By Florida Weekly Staff | on July 01, 2020
BY LAURA TICHY-SMITHBaby sea turtles flying through the air? Fanciful and comical as that idea sounds, it actually takes place sometimes at Juno Beach during the height of sea turtle nesting season.
“By the end of peak season, because we have so many nests, we’ll start seeing turtles digging up other turtles’ nests just because there are so many on the beaches,” said Dr. Justin Perrault, director of research at the Loggerhead Marinelife Center in Juno Beach. “Sometimes, especially when we have high green turtle and high loggerhead years that coincide, you’ll see hatchlings from a nest that were ready to emerge and another mother turtle is digging on top of those and flinging the little hatchlings that are under the sand into the air inadvertently.”
Florida is a globally important nesting site for the loggerhead species, and research indicates Juno Beach may be the loggerheads’ most important nesting beach in the world. While nests number in the tens of thousands on that 9.5-mile stretch of beach, loggerheads — and their cousins the green, leatherback and occasionally the Kemp’s ridley sea turtles — nest on many beaches in Florida, which makes sea turtle and beach habitat protection critically important throughout this state. Some Southwest Florida beaches see nesting that numbers in the hundreds to low thousands each season, but sea turtles even check in at Key West to lay about a half-dozen nests per year. The nesting season is March 1-Oct. 1.

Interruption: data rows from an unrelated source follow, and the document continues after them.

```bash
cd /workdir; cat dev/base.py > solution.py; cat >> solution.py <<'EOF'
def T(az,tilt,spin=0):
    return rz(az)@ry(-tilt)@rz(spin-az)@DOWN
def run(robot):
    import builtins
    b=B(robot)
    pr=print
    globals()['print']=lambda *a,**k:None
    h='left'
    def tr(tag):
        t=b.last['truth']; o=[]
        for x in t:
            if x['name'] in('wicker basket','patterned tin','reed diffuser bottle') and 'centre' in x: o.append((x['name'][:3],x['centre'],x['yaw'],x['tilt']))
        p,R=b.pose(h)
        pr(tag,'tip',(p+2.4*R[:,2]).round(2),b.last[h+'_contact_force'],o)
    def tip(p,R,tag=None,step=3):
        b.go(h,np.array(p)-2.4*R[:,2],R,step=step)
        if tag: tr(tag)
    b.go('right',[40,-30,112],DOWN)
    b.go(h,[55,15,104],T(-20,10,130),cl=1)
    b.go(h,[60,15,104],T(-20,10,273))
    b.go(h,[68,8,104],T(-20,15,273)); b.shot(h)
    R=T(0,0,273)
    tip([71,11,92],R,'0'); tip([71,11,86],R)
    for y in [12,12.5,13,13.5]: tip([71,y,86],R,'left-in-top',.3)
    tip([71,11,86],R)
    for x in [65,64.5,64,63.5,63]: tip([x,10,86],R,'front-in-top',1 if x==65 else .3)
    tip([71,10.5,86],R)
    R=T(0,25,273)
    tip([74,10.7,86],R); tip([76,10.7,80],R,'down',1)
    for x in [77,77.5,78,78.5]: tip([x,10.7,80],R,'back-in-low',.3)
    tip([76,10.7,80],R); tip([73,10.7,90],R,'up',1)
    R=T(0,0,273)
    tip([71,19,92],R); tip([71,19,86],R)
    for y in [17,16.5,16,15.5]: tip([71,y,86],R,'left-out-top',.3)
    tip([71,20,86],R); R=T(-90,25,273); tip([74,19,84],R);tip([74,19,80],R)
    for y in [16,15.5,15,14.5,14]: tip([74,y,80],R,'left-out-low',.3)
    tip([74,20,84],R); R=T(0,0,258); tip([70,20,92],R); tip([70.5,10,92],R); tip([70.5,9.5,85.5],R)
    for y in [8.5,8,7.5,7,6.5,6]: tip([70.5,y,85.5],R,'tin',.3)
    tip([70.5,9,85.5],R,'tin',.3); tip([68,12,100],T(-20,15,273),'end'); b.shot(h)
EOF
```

“We’ve never had a turtle nest on top of another nest,” said Denise Bohlig- Capone, who co-founded the volunteer Key West Sea Turtle Club with her husband, Ralph, about eight years ago. “Sea turtles seem to want their own space in Key West. It’s prime real estate, so they all grab their own little bit.”
An uptick of nest numbers in recent years seems to coincide with when various conservation laws went into effect, since sea turtles take up to 30 years to reach reproductive age. Protective laws range from federal endangered species listings and federally mandated turtle drowning prevention devices for nets on American commercial fishing vessels, to state laws protecting turtles from harassment and requiring permits and training to interact with turtles and nests for research purposes, to local beach lighting and seawall setback ordinances to keep the beaches dark and accessible for turtle nesting.